Dois manifestantes que participaram dos atos na capital contra a política de Covid zero no final de semana disseram à agência de notícias Reuters que foram intimados a comparecer a delegacias para prestar depoimento sobre suas atividades nas manifestações.

Ainda não estão claras a forma como as autoridades identificaram esses manifestantes nem a possível dimensão jurídica desses inquéritos. O Departamento de Segurança Pública de Pequim não respondeu aos questionamentos da Reuters. Nesta terça-feira (29), um porta-voz da diplomacia chinesa afirmou que o exercício de direitos e liberdades está condicionado à estrutura da lei.

Grandes universidades da China, que concentraram alguns dos principais protestos desde o final de semana, suspenderam as aulas presenciais e mandaram seus alunos para casa. Segundo a agência Associated Press, a Universidade Tsinghua e outras instituições em Pequim e na província de Guangdong alegaram que a medida se deve a uma estratégia de contenção da alta de casos de Covid-19.

É fato que a curva de novas infecções subiu significativamente nos últimos dias, mas a decisão de mandar os estudantes para casa também é vista como uma tentativa de desmobilizar o ativismo nas universidades, historicamente uma espécie de incubadora de protestos.

A Universidade Tsinghua foi palco de uma manifestação no domingo (27).
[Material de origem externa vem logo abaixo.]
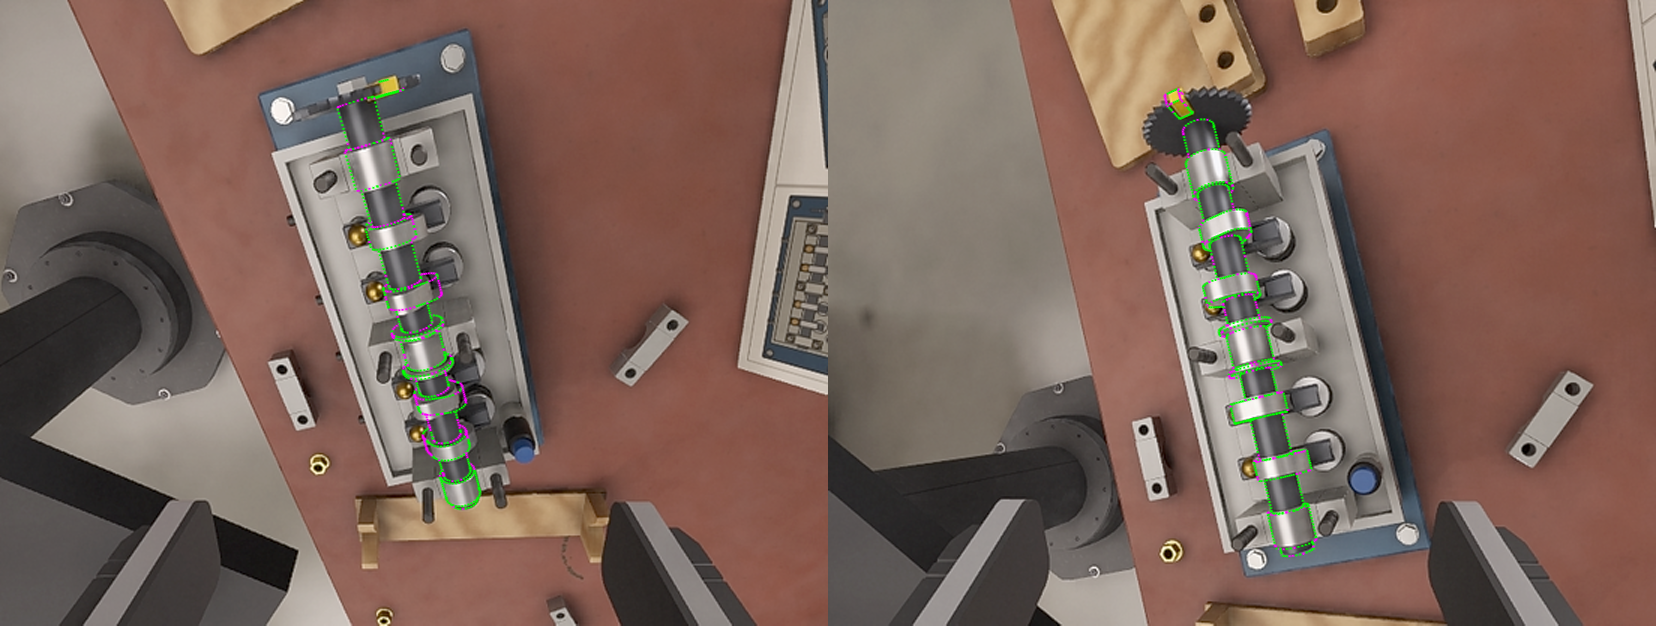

Começou com um gesto silencioso de uma estudante que levantou um cartaz em branco e, à medida que outros colegas se juntaram ao ato, reuniu cerca de 400 pessoas. No mesmo dia, o vice-secretário do Comitê do Partido Comunista na universidade foi ao local para encerrar o protesto, que durou pouco mais de duas horas.

Nesta terça, autoridades da instituição voltaram a se reunir com os estudantes para discutir as restrições ligadas à Covid. Alunos disseram ao jornal South China Morning Post que as medidas sanitárias foram o único tema do encontro, sem menções aos protestos ou indícios de responsabilização dos manifestantes.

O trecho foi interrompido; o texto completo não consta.